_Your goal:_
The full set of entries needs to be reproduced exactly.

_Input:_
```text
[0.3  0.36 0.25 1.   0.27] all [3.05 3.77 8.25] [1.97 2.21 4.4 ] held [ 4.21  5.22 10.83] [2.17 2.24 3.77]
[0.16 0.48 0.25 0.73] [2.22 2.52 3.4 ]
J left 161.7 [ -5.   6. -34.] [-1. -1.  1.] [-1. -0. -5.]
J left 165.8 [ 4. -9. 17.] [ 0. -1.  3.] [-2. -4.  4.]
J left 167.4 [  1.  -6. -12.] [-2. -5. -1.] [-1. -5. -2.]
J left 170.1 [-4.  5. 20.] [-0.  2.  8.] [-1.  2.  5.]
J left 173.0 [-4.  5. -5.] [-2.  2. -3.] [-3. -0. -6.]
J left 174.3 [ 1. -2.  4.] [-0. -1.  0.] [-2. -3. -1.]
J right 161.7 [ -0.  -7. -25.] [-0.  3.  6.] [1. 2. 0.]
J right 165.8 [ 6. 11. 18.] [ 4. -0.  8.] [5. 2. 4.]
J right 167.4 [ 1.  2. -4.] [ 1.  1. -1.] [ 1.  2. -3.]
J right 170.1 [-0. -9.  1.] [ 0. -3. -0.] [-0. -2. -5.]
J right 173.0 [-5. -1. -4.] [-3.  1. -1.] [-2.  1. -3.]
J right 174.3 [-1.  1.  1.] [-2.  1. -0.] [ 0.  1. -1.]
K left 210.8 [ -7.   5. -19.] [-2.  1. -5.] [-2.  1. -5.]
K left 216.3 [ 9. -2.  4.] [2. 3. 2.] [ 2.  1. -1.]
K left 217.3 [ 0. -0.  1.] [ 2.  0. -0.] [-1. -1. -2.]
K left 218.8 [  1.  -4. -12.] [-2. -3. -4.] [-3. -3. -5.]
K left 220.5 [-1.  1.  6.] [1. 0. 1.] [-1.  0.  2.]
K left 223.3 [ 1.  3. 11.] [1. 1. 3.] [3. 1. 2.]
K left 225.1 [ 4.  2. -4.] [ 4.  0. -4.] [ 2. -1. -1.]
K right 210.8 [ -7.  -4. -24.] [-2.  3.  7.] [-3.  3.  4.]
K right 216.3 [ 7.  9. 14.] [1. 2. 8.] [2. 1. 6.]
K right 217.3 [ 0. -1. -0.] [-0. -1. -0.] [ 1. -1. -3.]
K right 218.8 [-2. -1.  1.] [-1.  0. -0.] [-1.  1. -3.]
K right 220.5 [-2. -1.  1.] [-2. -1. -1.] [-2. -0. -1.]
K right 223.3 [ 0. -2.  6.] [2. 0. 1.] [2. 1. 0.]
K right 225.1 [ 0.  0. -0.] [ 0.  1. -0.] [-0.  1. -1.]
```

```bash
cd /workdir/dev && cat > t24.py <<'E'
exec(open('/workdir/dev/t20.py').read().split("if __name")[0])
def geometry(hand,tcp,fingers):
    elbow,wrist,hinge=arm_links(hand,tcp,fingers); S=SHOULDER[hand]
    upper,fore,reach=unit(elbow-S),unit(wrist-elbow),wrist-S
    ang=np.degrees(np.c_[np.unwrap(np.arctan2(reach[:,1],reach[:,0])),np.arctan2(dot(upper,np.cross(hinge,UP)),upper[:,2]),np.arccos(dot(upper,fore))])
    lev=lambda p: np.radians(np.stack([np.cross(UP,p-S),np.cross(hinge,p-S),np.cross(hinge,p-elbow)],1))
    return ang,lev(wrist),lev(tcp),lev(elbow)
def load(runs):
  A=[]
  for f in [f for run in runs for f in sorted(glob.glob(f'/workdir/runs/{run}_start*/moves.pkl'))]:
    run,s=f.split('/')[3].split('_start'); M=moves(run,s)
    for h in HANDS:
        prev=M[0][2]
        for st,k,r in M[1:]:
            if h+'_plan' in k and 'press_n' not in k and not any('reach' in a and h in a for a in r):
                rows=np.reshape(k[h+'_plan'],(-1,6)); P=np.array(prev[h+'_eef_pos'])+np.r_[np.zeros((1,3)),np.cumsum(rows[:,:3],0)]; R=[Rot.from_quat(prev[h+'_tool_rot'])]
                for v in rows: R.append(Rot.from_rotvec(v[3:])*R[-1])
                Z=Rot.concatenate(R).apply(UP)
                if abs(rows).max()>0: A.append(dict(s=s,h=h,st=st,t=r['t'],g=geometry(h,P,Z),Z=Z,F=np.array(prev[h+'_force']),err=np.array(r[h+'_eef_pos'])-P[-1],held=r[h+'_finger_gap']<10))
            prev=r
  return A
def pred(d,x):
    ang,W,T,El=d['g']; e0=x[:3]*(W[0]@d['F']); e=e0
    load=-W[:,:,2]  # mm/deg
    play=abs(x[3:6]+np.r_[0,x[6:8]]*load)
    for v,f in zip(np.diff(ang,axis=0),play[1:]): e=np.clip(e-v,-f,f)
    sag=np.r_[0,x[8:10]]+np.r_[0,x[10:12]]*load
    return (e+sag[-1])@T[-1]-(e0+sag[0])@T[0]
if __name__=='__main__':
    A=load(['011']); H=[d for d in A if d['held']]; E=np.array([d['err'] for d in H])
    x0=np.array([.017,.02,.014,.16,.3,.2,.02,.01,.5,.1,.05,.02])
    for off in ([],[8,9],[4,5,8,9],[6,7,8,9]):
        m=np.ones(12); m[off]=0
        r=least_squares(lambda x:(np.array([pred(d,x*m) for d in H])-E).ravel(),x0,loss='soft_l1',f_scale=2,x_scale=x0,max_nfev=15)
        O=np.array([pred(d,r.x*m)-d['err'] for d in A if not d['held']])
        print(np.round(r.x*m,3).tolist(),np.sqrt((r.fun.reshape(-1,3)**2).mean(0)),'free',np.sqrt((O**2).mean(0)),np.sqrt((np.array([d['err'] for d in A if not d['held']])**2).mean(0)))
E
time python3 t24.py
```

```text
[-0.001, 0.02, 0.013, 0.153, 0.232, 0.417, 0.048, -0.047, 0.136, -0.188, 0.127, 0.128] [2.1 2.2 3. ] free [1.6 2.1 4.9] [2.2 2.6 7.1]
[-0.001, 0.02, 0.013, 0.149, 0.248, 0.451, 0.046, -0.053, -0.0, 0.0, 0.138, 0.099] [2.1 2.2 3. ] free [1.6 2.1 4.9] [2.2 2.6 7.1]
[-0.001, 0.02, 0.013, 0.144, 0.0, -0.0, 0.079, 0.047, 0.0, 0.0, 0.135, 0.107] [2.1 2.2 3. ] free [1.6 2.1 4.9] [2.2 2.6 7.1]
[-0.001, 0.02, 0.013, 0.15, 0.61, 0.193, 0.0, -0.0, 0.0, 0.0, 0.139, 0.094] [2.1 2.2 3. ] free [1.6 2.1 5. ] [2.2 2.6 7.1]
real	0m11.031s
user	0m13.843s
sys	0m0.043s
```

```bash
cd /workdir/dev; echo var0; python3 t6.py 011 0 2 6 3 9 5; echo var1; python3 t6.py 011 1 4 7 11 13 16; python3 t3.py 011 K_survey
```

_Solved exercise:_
```text
[0.3  0.36 0.25 1.   0.27] all [3.05 3.77 8.25] [1.97 2.21 4.4 ] held [ 4.21  5.22 10.83] [2.17 2.24 3.77]
[0.16 0.48 0.25 0.73] [2.22 2.52 3.4 ]
J left 161.7 [ -5.   6. -34.] [-1. -1.  1.] [-1. -0. -5.]
J left 165.8 [ 4. -9. 17.] [ 0. -1.  3.] [-2. -4.  4.]
J left 167.4 [  1.  -6. -12.] [-2. -5. -1.] [-1. -5. -2.]
J left 170.1 [-4.  5. 20.] [-0.  2.  8.] [-1.  2.  5.]
J left 173.0 [-4.  5. -5.] [-2.  2. -3.] [-3. -0. -6.]
J left 174.3 [ 1. -2.  4.] [-0. -1.  0.] [-2. -3. -1.]
J right 161.7 [ -0.  -7. -25.] [-0.  3.  6.] [1. 2. 0.]
J right 165.8 [ 6. 11. 18.] [ 4. -0.  8.] [5. 2. 4.]
J right 167.4 [ 1.  2. -4.] [ 1.  1. -1.] [ 1.  2. -3.]
J right 170.1 [-0. -9.  1.] [ 0. -3. -0.] [-0. -2. -5.]
J right 173.0 [-5. -1. -4.] [-3.  1. -1.] [-2.  1. -3.]
J right 174.3 [-1.  1.  1.] [-2.  1. -0.] [ 0.  1. -1.]
K left 210.8 [ -7.   5. -19.] [-2.  1. -5.] [-2.  1. -5.]
K left 216.3 [ 9. -2.  4.] [2. 3. 2.] [ 2.  1. -1.]
K left 217.3 [ 0. -0.  1.] [ 2.  0. -0.] [-1. -1. -2.]
K left 218.8 [  1.  -4. -12.] [-2. -3. -4.] [-3. -3. -5.]
K left 220.5 [-1.  1.  6.] [1. 0. 1.] [-1.  0.  2.]
K left 223.3 [ 1.  3. 11.] [1. 1. 3.] [3. 1. 2.]
K left 225.1 [ 4.  2. -4.] [ 4.  0. -4.] [ 2. -1. -1.]
K right 210.8 [ -7.  -4. -24.] [-2.  3.  7.] [-3.  3.  4.]
K right 216.3 [ 7.  9. 14.] [1. 2. 8.] [2. 1. 6.]
K right 217.3 [ 0. -1. -0.] [-0. -1. -0.] [ 1. -1. -3.]
K right 218.8 [-2. -1.  1.] [-1.  0. -0.] [-1.  1. -3.]
K right 220.5 [-2. -1.  1.] [-2. -1. -1.] [-2. -0. -1.]
K right 223.3 [ 0. -2.  6.] [2. 0. 1.] [2. 1. 0.]
K right 225.1 [ 0.  0. -0.] [ 0.  1. -0.] [-0.  1. -1.]
```

```bash
cd /workdir/dev && cat > t24.py <<'E'
exec(open('/workdir/dev/t20.py').read().split("if __name")[0])
def geometry(hand,tcp,fingers):
    elbow,wrist,hinge=arm_links(hand,tcp,fingers); S=SHOULDER[hand]
    upper,fore,reach=unit(elbow-S),unit(wrist-elbow),wrist-S
    ang=np.degrees(np.c_[np.unwrap(np.arctan2(reach[:,1],reach[:,0])),np.arctan2(dot(upper,np.cross(hinge,UP)),upper[:,2]),np.arccos(dot(upper,fore))])
    lev=lambda p: np.radians(np.stack([np.cross(UP,p-S),np.cross(hinge,p-S),np.cross(hinge,p-elbow)],1))
    return ang,lev(wrist),lev(tcp),lev(elbow)
def load(runs):
  A=[]
  for f in [f for run in runs for f in sorted(glob.glob(f'/workdir/runs/{run}_start*/moves.pkl'))]:
    run,s=f.split('/')[3].split('_start'); M=moves(run,s)
    for h in HANDS:
        prev=M[0][2]
        for st,k,r in M[1:]:
            if h+'_plan' in k and 'press_n' not in k and not any('reach' in a and h in a for a in r):
                rows=np.reshape(k[h+'_plan'],(-1,6)); P=np.array(prev[h+'_eef_pos'])+np.r_[np.zeros((1,3)),np.cumsum(rows[:,:3],0)]; R=[Rot.from_quat(prev[h+'_tool_rot'])]
                for v in rows: R.append(Rot.from_rotvec(v[3:])*R[-1])
                Z=Rot.concatenate(R).apply(UP)
                if abs(rows).max()>0: A.append(dict(s=s,h=h,st=st,t=r['t'],g=geometry(h,P,Z),Z=Z,F=np.array(prev[h+'_force']),err=np.array(r[h+'_eef_pos'])-P[-1],held=r[h+'_finger_gap']<10))
            prev=r
  return A
def pred(d,x):
    ang,W,T,El=d['g']; e0=x[:3]*(W[0]@d['F']); e=e0
    load=-W[:,:,2]  # mm/deg
    play=abs(x[3:6]+np.r_[0,x[6:8]]*load)
    for v,f in zip(np.diff(ang,axis=0),play[1:]): e=np.clip(e-v,-f,f)
    sag=np.r_[0,x[8:10]]+np.r_[0,x[10:12]]*load
    return (e+sag[-1])@T[-1]-(e0+sag[0])@T[0]
if __name__=='__main__':
    A=load(['011']); H=[d for d in A if d['held']]; E=np.array([d['err'] for d in H])
    x0=np.array([.017,.02,.014,.16,.3,.2,.02,.01,.5,.1,.05,.02])
    for off in ([],[8,9],[4,5,8,9],[6,7,8,9]):
        m=np.ones(12); m[off]=0
        r=least_squares(lambda x:(np.array([pred(d,x*m) for d in H])-E).ravel(),x0,loss='soft_l1',f_scale=2,x_scale=x0,max_nfev=15)
        O=np.array([pred(d,r.x*m)-d['err'] for d in A if not d['held']])
        print(np.round(r.x*m,3).tolist(),np.sqrt((r.fun.reshape(-1,3)**2).mean(0)),'free',np.sqrt((O**2).mean(0)),np.sqrt((np.array([d['err'] for d in A if not d['held']])**2).mean(0)))
E
time python3 t24.py
```

```text
[-0.001, 0.02, 0.013, 0.153, 0.232, 0.417, 0.048, -0.047, 0.136, -0.188, 0.127, 0.128] [2.1 2.2 3. ] free [1.6 2.1 4.9] [2.2 2.6 7.1]
[-0.001, 0.02, 0.013, 0.149, 0.248, 0.451, 0.046, -0.053, -0.0, 0.0, 0.138, 0.099] [2.1 2.2 3. ] free [1.6 2.1 4.9] [2.2 2.6 7.1]
[-0.001, 0.02, 0.013, 0.144, 0.0, -0.0, 0.079, 0.047, 0.0, 0.0, 0.135, 0.107] [2.1 2.2 3. ] free [1.6 2.1 4.9] [2.2 2.6 7.1]
[-0.001, 0.02, 0.013, 0.15, 0.61, 0.193, 0.0, -0.0, 0.0, 0.0, 0.139, 0.094] [2.1 2.2 3. ] free [1.6 2.1 5. ] [2.2 2.6 7.1]
real	0m11.031s
user	0m13.843s
sys	0m0.043s
```

```bash
cd /workdir/dev; echo var0; python3 t6.py 011 0 2 6 3 9 5; echo var1; python3 t6.py 011 1 4 7 11 13 16; python3 t3.py 011 K_survey
```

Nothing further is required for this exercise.